Tous ces événements s'insèrent dans un cadre général de malaise économique. La reprise, tant attendue et si souvent annoncée de la croissance économique dans les pays industrialisés, ne s'est pas encore fait sentir. En revanche, l'aggravation du chômage, l'instabilité des marchés financiers et monétaires et les graves difficultés budgétaires auxquelles se heurtent plusieurs pays industrialisés ont continué à exercer leur influence déstabilisante dans le monde entier.

Pourtant, nombreux sont les enseignements du passé qui nous invitent à l'optimisme. Certes, le climat politique et économique vient d'être bouleversé, mais les rivalités entre les grandes puissances et les échanges rhétoriques d'accusations entre les blocs idéologiques ont fait place à une confiance nouvelle dans le système des Nations Unies pour la recherche de solutions négociées aux problèmes mondiaux.

Dans l'ensemble, les pays en développement peuvent être fiers des sensibles progrès accomplis dans les domaines de l'espérance de vie, de la mortalité infantile et de la scolarisation. Quant à la FAO, elle peut s'enorgueillir des efforts qu'elle a déployés pour aider ces pays à améliorer leur secteur agricole et le bien-être de leurs populations rurales. La planète compte 1,5 milliard d'habitants de plus qu'au moment de mon entrée en fonctions, mais la communauté mondiale a montré qu'elle est à même de fournir suffisamment de vivres et de parer aux crises alimentaires provoquées par des catastrophes naturelles. Nous sommes parvenus à accroître considérablement les disponibilités vivrières par habitant dans le monde entier et bon nombre de pays du tiers monde satisfont aujourd'hui une partie importante des besoins alimentaires de leurs populations.

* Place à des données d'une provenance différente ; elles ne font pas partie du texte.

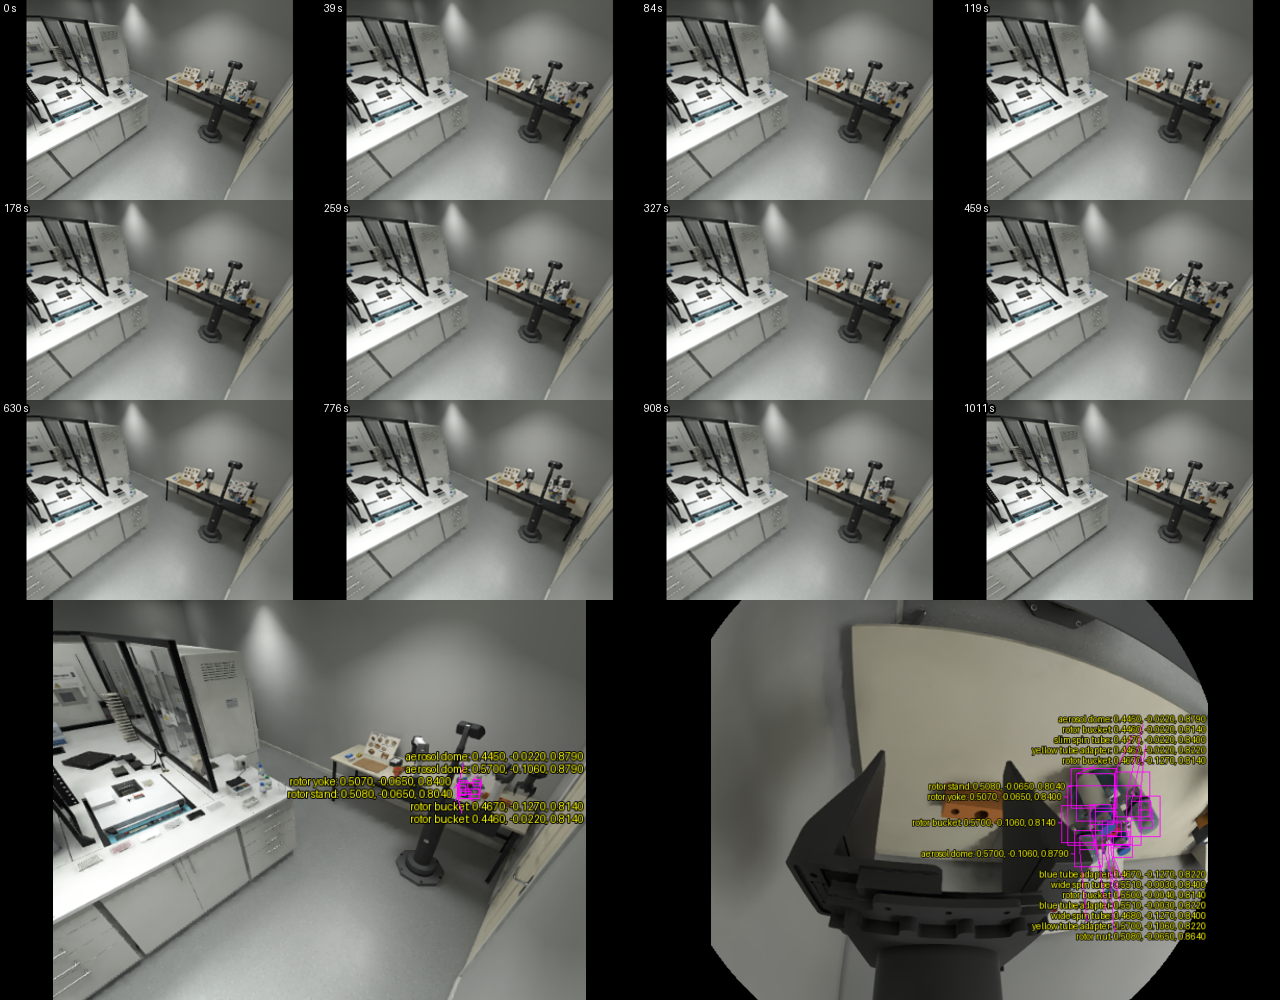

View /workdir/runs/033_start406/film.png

On produit actuellement plus de céréales qu'en 1975, et sur des superficies moindres, de sorte que les rendements du riz et du blé ont augmenté de près de 50 pour cent, ceux de maïs de plus de 35 pour cent et ceux des légumineuses de 30 pour cent. On a enregistré des progressions comparables dans les secteurs de l'élevage, des forêts et des pêches. Ainsi, l'aquaculture, qui n'en était qu'à ses débuts il y a 20 ans, fournit désormais de la nourriture, des emplois et des revenus à des millions de personnes.

Ces réalisations capitales montrent que la production vivrière mondiale a progressé plus vite que la population, l'apport calorique par habitant ayant augmenté d'environ 10 pour cent depuis le milieu des années 70.

Ce monde en mutation nous réserve toujours des surprises, bonnes ou mauvaises. Et s'il est vrai que nous ne pouvons maîtriser totalement les événements, je reste convaincu que nous pouvons au moins les infléchir. De fait, dans certains cas, notre intervention peut faire toute la différence entre la vie et la mort, entre le bien-être et le dénuement, et entre le progrès et les privations de millions de personnes. Cela est vrai pour l'Afrique, mais aussi pour des pays en développement d'autres régions du monde.

Le grand problème qui se pose aujourd'hui est sans doute celui de la rareté des ressources financières disponibles pour alimenter le processus du développement et, par là même, de la nécessité de mobiliser l'engagement politique propre à accroître et distribuer ces ressources en vue du bien-être des plus défavorisés. L'écart dont on a tant parlé entre pauvres et riches continue à se creuser dans presque tous les pays du monde - situation qui ne peut être qu'explosive.

Il n'y a pas si longtemps, on espérait qu'une part importante des «dividendes de la paix» irait au développement. Au lieu de cela, ils ont été absorbés, notamment, par la pacification, le maintien de la paix, les secours d'urgence, l'unification, les programmes nationaux, les rééquilibrages budgétaires. Le principal moyen de rendre ces financements moins nécessaires et d'éviter une accélération des violences et de l'effritement sociaux consiste à accélérer le processus de développement et, dans les pays pauvres, à parvenir à une agriculture et à un développement rural durables.

Je forme le vœu que la communauté internationale reconnaisse dans le développement équitable et durable l'unique moyen d'arrêter l'hémorragie de ressources que représentent les opérations de pacification, de maintien de la paix et de secours. Puisse-t-elle alors tout mettre en œuvre pour relever ce défi.